All in costARV%ARV Wholesale Fee
$70,000$70,000100%0% x $10,000$0
$45,000$70,00065%35% x $10,000$3,500
$0$70,0000%100% x $10,000$10,000

The partnerships will be structured so cash flow and equity will be split up between the ground partner and EAC that will vary based upon the where we are on the cycle of portfolio building. The net cash flow after all expenses will be split 10% to ground partner and 90% to EAC during the acquisition phase. This disproportionate amount of cash flow will go to EAC during the acquisition phase in order to pay our Investors. The equity split will be 20% to ground partner and 80% to EAC during this phase and at all times.

Once we have reached around $750K to $1M value in our portfolio of rental properties, we will then obtain institutional financing for 50 – 80% of LTV and pay off most if not all of our Investors. At the time of financing, any cash out will be split 20% to Ground Partner and 80% to EAC. The loan amount or % LTV will be determined by the terms offered by the financial institutions and the need for cash of the partners. We may elect to have lower LTV fixed loan and then set up a line of credit (LOC) for the balance. We may also elect to keep a small balance of Investors’ funds as a second loan.
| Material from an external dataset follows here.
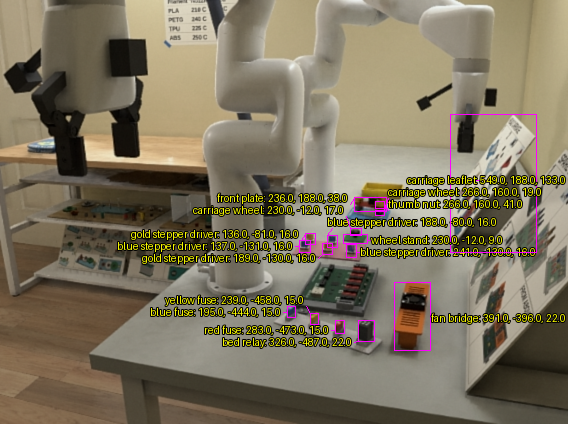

Because we invest in multiple different markets, we will be working with multiple different Ground Partners at the same time. Therefore, when EAC has a Portfolio that becomes ready to refinance, there is a good chance that you will be one of multiple Ground Partners in that same Portfolio. In that case the 20% equity and 20% cash flow due to the Ground Partner will be based proportionately to the appraised value of the properties owned by the Ground Partner in relation to the value of the rest of the Portfolio. This sort of setup will be extremely valuable to our Ground Partners because it will allow you to be invested in multiple different markets thereby safely diversifying your real estate holdings in the EAC Community.

If the Ground Partner has not performed up to expectations as measured by the criteria outlined above, then the cash out at the time of the financing will the buyout of the Ground Partner from the partnership. If the Ground Partner has performed up to expectations, then the new split of cash flow will be 20% to Ground Partner and 80% to EAC and will remain such thereafter after the cash out if there is any.

We expect the whole process of building a portfolio should take around 6 to 9 months. We expect financing to take approximately 3 months. Once financing is in place, we will simply repeat the process for those Ground Partners that have passed the test of the first Portfolio.